Love Tulips? Plant this Native Tulip Tree.

in Birds and Wildlife,Build Green Lawn Yard,Landscape,Native Plants

Your turn:

Like you said in your book Kim, I need to plant trees for shade around my new house. I have a lot of room and want a good tree that grows pretty fast. – DA, Hope Mills

My turn:

One of the best native trees that fits your description is the Tulip Poplar (Liriodendron tulipifera L.)

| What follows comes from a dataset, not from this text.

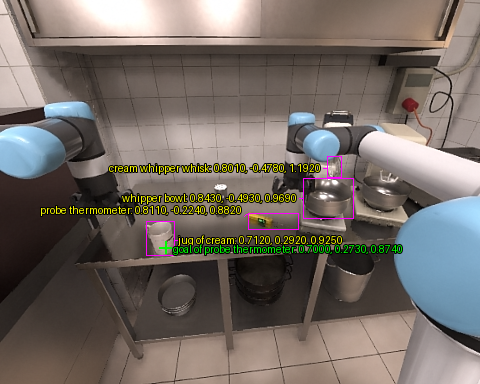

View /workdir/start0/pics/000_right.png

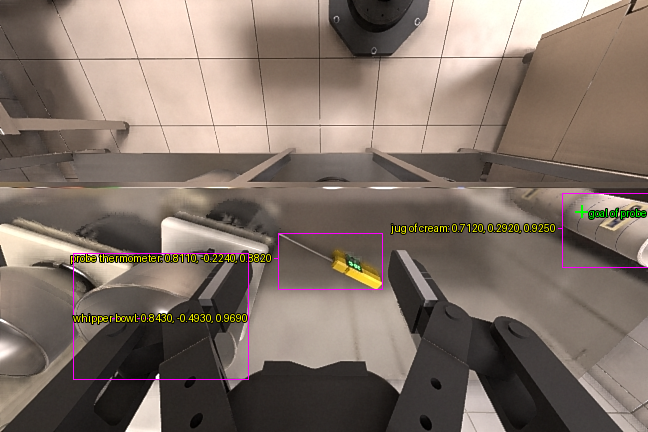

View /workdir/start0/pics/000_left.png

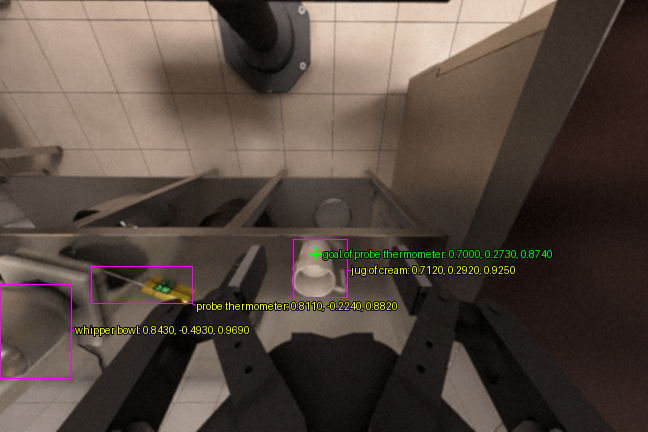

It starts as an attractive shade tree with a neat pyramidal form. Plan ahead because it spreads out to ultimately grow 80 – 120 feet high with a 2-5 foot diameter trunk!

Over the years, you will definitely enjoy it’s unusual leaves, attractive flowers, bark and low maintenance.

Tulip Poplar isn’t a true poplar, it is actually a member of the magnolia family. The leaves are a medium-large shiny, dark green tulip-shape that flutter in the breeze.

You may see some munched-on leaves where butterfly larva have had lunch. No worries, there’s plenty of leaves to share!

photo: Jeff McMillan

The pretty green-yellow tulip-shaped flowers appear from April to June. During that time, watch for hummingbirds sipping nectar around your tree.

It also has a pleasant yellow fall color. The cone-shaped fruit clusters usually stay on the branches and provide food for squirrels in the late fall and winter.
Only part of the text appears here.